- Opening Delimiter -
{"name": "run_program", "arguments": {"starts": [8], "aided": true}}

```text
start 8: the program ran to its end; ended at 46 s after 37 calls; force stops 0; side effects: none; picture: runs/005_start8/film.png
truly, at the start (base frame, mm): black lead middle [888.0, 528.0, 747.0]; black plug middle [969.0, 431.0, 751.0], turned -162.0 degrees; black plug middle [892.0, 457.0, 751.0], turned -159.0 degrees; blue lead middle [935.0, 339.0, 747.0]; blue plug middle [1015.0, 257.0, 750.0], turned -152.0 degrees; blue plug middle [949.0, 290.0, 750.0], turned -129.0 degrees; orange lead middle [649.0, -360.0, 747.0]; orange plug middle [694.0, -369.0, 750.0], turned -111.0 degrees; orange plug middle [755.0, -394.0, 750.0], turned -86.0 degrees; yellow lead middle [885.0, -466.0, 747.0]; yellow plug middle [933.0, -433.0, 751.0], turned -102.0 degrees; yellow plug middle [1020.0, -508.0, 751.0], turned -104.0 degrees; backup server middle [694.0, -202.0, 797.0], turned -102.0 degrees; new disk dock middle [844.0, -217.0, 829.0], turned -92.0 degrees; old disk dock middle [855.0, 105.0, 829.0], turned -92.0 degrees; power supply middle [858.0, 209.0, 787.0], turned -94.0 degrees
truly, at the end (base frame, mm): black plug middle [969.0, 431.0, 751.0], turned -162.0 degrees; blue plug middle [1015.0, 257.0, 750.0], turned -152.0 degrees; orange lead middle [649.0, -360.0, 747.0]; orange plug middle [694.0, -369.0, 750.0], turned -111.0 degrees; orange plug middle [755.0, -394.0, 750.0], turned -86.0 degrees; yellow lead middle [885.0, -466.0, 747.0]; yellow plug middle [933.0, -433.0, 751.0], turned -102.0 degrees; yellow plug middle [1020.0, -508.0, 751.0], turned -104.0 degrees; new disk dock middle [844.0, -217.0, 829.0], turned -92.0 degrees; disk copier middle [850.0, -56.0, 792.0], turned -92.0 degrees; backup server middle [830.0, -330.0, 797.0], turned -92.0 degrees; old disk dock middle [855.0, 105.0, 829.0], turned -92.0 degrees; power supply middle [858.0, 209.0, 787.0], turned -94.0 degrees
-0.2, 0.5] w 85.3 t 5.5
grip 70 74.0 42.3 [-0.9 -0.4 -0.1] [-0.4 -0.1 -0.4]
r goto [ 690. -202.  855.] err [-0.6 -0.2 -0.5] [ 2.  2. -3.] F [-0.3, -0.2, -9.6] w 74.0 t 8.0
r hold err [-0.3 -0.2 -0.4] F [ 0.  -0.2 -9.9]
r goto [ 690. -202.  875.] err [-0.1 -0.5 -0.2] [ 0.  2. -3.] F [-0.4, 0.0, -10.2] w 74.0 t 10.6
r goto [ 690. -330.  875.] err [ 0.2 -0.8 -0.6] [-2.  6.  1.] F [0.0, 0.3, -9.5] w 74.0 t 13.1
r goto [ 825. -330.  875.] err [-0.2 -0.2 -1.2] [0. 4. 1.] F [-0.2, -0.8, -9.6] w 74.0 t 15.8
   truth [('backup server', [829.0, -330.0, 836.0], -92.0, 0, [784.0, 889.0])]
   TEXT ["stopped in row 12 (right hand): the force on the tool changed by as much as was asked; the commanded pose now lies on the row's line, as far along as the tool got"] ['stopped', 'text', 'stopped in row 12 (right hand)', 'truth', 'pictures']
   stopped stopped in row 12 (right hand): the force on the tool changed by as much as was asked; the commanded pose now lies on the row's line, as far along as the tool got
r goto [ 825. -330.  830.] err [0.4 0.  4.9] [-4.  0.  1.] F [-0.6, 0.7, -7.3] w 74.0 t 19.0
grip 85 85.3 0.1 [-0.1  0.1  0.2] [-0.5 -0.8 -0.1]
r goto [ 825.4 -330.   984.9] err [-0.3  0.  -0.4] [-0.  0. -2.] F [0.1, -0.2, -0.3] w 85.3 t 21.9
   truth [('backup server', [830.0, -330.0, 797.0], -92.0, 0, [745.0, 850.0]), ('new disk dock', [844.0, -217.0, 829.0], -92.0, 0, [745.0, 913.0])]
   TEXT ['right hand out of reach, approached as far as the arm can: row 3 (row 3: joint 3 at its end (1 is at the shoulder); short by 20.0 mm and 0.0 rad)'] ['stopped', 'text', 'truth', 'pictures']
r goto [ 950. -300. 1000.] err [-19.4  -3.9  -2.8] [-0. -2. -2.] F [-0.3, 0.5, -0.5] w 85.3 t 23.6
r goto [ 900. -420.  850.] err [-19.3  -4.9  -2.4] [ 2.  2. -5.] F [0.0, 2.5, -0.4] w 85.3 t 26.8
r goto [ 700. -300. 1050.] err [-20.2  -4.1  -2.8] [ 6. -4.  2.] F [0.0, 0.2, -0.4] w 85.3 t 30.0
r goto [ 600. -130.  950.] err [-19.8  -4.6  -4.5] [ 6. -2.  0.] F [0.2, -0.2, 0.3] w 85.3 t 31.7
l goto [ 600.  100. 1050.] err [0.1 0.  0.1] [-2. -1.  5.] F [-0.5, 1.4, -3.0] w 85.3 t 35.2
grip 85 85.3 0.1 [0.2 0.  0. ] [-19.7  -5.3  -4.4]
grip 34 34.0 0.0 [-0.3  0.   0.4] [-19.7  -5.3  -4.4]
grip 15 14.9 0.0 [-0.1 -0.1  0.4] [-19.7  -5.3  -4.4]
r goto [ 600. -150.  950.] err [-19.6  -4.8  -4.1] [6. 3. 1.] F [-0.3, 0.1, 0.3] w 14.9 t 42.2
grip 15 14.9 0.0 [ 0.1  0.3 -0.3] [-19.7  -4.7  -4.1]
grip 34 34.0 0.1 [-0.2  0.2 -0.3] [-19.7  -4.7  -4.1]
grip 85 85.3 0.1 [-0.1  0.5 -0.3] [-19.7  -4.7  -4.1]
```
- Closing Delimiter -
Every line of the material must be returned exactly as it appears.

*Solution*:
{"name": "run_program", "arguments": {"starts": [8], "aided": true}}

```text
start 8: the program ran to its end; ended at 46 s after 37 calls; force stops 0; side effects: none; picture: runs/005_start8/film.png
truly, at the start (base frame, mm): black lead middle [888.0, 528.0, 747.0]; black plug middle [969.0, 431.0, 751.0], turned -162.0 degrees; black plug middle [892.0, 457.0, 751.0], turned -159.0 degrees; blue lead middle [935.0, 339.0, 747.0]; blue plug middle [1015.0, 257.0, 750.0], turned -152.0 degrees; blue plug middle [949.0, 290.0, 750.0], turned -129.0 degrees; orange lead middle [649.0, -360.0, 747.0]; orange plug middle [694.0, -369.0, 750.0], turned -111.0 degrees; orange plug middle [755.0, -394.0, 750.0], turned -86.0 degrees; yellow lead middle [885.0, -466.0, 747.0]; yellow plug middle [933.0, -433.0, 751.0], turned -102.0 degrees; yellow plug middle [1020.0, -508.0, 751.0], turned -104.0 degrees; backup server middle [694.0, -202.0, 797.0], turned -102.0 degrees; new disk dock middle [844.0, -217.0, 829.0], turned -92.0 degrees; old disk dock middle [855.0, 105.0, 829.0], turned -92.0 degrees; power supply middle [858.0, 209.0, 787.0], turned -94.0 degrees
truly, at the end (base frame, mm): black plug middle [969.0, 431.0, 751.0], turned -162.0 degrees; blue plug middle [1015.0, 257.0, 750.0], turned -152.0 degrees; orange lead middle [649.0, -360.0, 747.0]; orange plug middle [694.0, -369.0, 750.0], turned -111.0 degrees; orange plug middle [755.0, -394.0, 750.0], turned -86.0 degrees; yellow lead middle [885.0, -466.0, 747.0]; yellow plug middle [933.0, -433.0, 751.0], turned -102.0 degrees; yellow plug middle [1020.0, -508.0, 751.0], turned -104.0 degrees; new disk dock middle [844.0, -217.0, 829.0], turned -92.0 degrees; disk copier middle [850.0, -56.0, 792.0], turned -92.0 degrees; backup server middle [830.0, -330.0, 797.0], turned -92.0 degrees; old disk dock middle [855.0, 105.0, 829.0], turned -92.0 degrees; power supply middle [858.0, 209.0, 787.0], turned -94.0 degrees
-0.2, 0.5] w 85.3 t 5.5
grip 70 74.0 42.3 [-0.9 -0.4 -0.1] [-0.4 -0.1 -0.4]
r goto [ 690. -202.  855.] err [-0.6 -0.2 -0.5] [ 2.  2. -3.] F [-0.3, -0.2, -9.6] w 74.0 t 8.0
r hold err [-0.3 -0.2 -0.4] F [ 0.  -0.2 -9.9]
r goto [ 690. -202.  875.] err [-0.1 -0.5 -0.2] [ 0.  2. -3.] F [-0.4, 0.0, -10.2] w 74.0 t 10.6
r goto [ 690. -330.  875.] err [ 0.2 -0.8 -0.6] [-2.  6.  1.] F [0.0, 0.3, -9.5] w 74.0 t 13.1
r goto [ 825. -330.  875.] err [-0.2 -0.2 -1.2] [0. 4. 1.] F [-0.2, -0.8, -9.6] w 74.0 t 15.8
   truth [('backup server', [829.0, -330.0, 836.0], -92.0, 0, [784.0, 889.0])]
   TEXT ["stopped in row 12 (right hand): the force on the tool changed by as much as was asked; the commanded pose now lies on the row's line, as far along as the tool got"] ['stopped', 'text', 'stopped in row 12 (right hand)', 'truth', 'pictures']
   stopped stopped in row 12 (right hand): the force on the tool changed by as much as was asked; the commanded pose now lies on the row's line, as far along as the tool got
r goto [ 825. -330.  830.] err [0.4 0.  4.9] [-4.  0.  1.] F [-0.6, 0.7, -7.3] w 74.0 t 19.0
grip 85 85.3 0.1 [-0.1  0.1  0.2] [-0.5 -0.8 -0.1]
r goto [ 825.4 -330.   984.9] err [-0.3  0.  -0.4] [-0.  0. -2.] F [0.1, -0.2, -0.3] w 85.3 t 21.9
   truth [('backup server', [830.0, -330.0, 797.0], -92.0, 0, [745.0, 850.0]), ('new disk dock', [844.0, -217.0, 829.0], -92.0, 0, [745.0, 913.0])]
   TEXT ['right hand out of reach, approached as far as the arm can: row 3 (row 3: joint 3 at its end (1 is at the shoulder); short by 20.0 mm and 0.0 rad)'] ['stopped', 'text', 'truth', 'pictures']
r goto [ 950. -300. 1000.] err [-19.4  -3.9  -2.8] [-0. -2. -2.] F [-0.3, 0.5, -0.5] w 85.3 t 23.6
r goto [ 900. -420.  850.] err [-19.3  -4.9  -2.4] [ 2.  2. -5.] F [0.0, 2.5, -0.4] w 85.3 t 26.8
r goto [ 700. -300. 1050.] err [-20.2  -4.1  -2.8] [ 6. -4.  2.] F [0.0, 0.2, -0.4] w 85.3 t 30.0
r goto [ 600. -130.  950.] err [-19.8  -4.6  -4.5] [ 6. -2.  0.] F [0.2, -0.2, 0.3] w 85.3 t 31.7
l goto [ 600.  100. 1050.] err [0.1 0.  0.1] [-2. -1.  5.] F [-0.5, 1.4, -3.0] w 85.3 t 35.2
grip 85 85.3 0.1 [0.2 0.  0. ] [-19.7  -5.3  -4.4]
grip 34 34.0 0.0 [-0.3  0.   0.4] [-19.7  -5.3  -4.4]
grip 15 14.9 0.0 [-0.1 -0.1  0.4] [-19.7  -5.3  -4.4]
r goto [ 600. -150.  950.] err [-19.6  -4.8  -4.1] [6. 3. 1.] F [-0.3, 0.1, 0.3] w 14.9 t 42.2
grip 15 14.9 0.0 [ 0.1  0.3 -0.3] [-19.7  -4.7  -4.1]
grip 34 34.0 0.1 [-0.2  0.2 -0.3] [-19.7  -4.7  -4.1]
grip 85 85.3 0.1 [-0.1  0.5 -0.3] [-19.7  -4.7  -4.1]
```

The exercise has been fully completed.